New Orleans Mensa

La Plume de NOM for November, 2013

The Magazine of New Orleans Mensa Information and Entertainment


So The Story Goes Like This

Bart Geraci

I was visiting my friend out in West Texas (and West in this context is a direction and not the town) who was starting to get into making cheese.

He was showing me around the place and all the equipment and finally into the room where cheese was being stored. In this room, there were shelves of big wheels of cheese and by each cheese was a label with date and milk information and a small jar of some sort of liquid.

So I asked him what was in the jar and he explained in the processing the cheese is made from the solids after the milk curdles and the leftover watery portion is the whey. He was keeping a little bit of the whey in case he wanted to go back and do more tests on the liquids.

So that made sense to me. And I thought “How obvious…”

“...when there’s a wheel, there’s a whey.”

FROM THE LOCSEC

By Bart Geraci

So the big event in October was Mensa Testing Day at the New Orleans Museum of Art. We tested two people and we’re planning out more testing dates.

In town, the weather has just been marvelous. It’s those few days of the year where you can walk outside in the afternoon and feel just so comfortable. Like San Francisco weather, but just a tad warmer.

Elsewhere in New Orleans, the Pelicans basketball team is starting up, having played a few games in October. The Saints have had their bye week, and they’re working through the rest of the season. The Saenger Theater is back in full force with Broadway plays, concerts, and other events. Voodoo Fest is the first weekend of November, and it includes Pearl Jam, The Cure, Nine Inch Nails, Kid Rock and many others.

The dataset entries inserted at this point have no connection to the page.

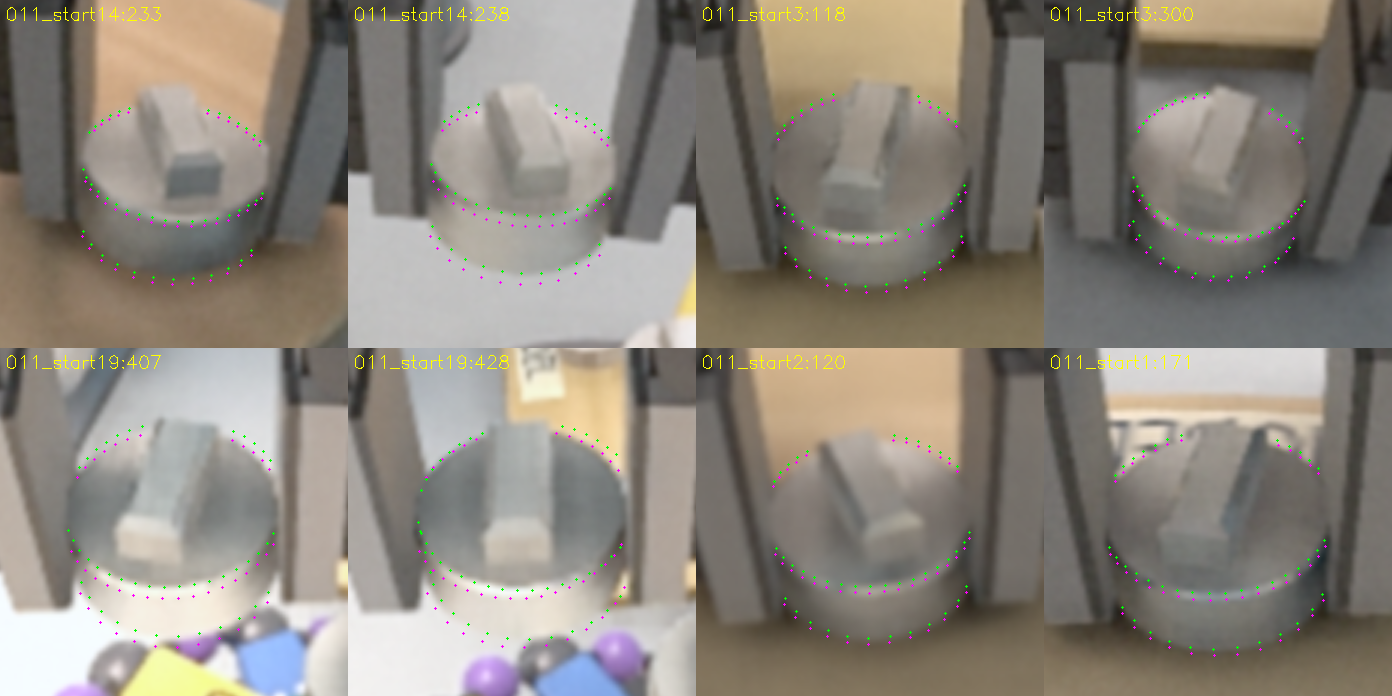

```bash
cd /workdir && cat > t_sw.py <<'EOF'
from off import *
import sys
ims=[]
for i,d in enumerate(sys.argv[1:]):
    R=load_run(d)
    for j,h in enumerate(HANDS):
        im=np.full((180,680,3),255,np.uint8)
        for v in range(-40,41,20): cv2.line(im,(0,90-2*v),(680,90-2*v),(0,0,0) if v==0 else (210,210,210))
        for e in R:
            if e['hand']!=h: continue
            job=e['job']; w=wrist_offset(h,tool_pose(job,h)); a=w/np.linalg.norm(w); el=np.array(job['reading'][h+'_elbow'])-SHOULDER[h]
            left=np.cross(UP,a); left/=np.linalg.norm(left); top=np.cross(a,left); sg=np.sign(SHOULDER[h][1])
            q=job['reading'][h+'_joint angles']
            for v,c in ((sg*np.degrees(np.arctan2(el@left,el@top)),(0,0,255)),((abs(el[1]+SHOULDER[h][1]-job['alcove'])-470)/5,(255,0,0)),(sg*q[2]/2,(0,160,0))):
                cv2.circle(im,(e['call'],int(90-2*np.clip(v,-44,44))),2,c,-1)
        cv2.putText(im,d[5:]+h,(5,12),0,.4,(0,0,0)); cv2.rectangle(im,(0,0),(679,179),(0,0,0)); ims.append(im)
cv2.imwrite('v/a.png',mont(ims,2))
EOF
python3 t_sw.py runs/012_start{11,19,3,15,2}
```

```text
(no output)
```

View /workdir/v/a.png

This is November, so there are two major events. There’s “Black Friday” where everyone goes out shopping, although it looks like every year, they start earlier and earlier. Used to be the specials would start at 6 a.m., then midnight, now they start on Thursday evening. One year, they’ll probably make the whole week a National holiday. Of course, some people do all their shopping online.

Still, the major Holiday of November is Thanksgiving. And on this note, I am thankful for all the volunteers who put their time and effort into our group.

Let’s go Saints!

From the Editor

By Kevin Chesnut

I would like to express my thanks to Bart, Gerry, and Martha, who contributed to this month’s newsletter, and to all who have done so in the past year. We always welcome your submissions, as well as your suggestions, to help La Plume de NOM serve you better.

Member Benefits

The American Mensa web site (http://www.us.mensa.org) offers a cornucopia (had to use that word somewhere this month) of information, about our organization’s past, present, and future. Of particular interest are the many financial and other benefits available to members. Here’s an example regarding the entertaining and informative mental_floss magazine:

Members of American Mensa pay less than $20 for an annual subscription to the magazine that covers everything from black holes to the Dead Sea Scrolls. And the mental_floss store is currently offering a special discount to members in honor of Mensa's Brilliant anniversary!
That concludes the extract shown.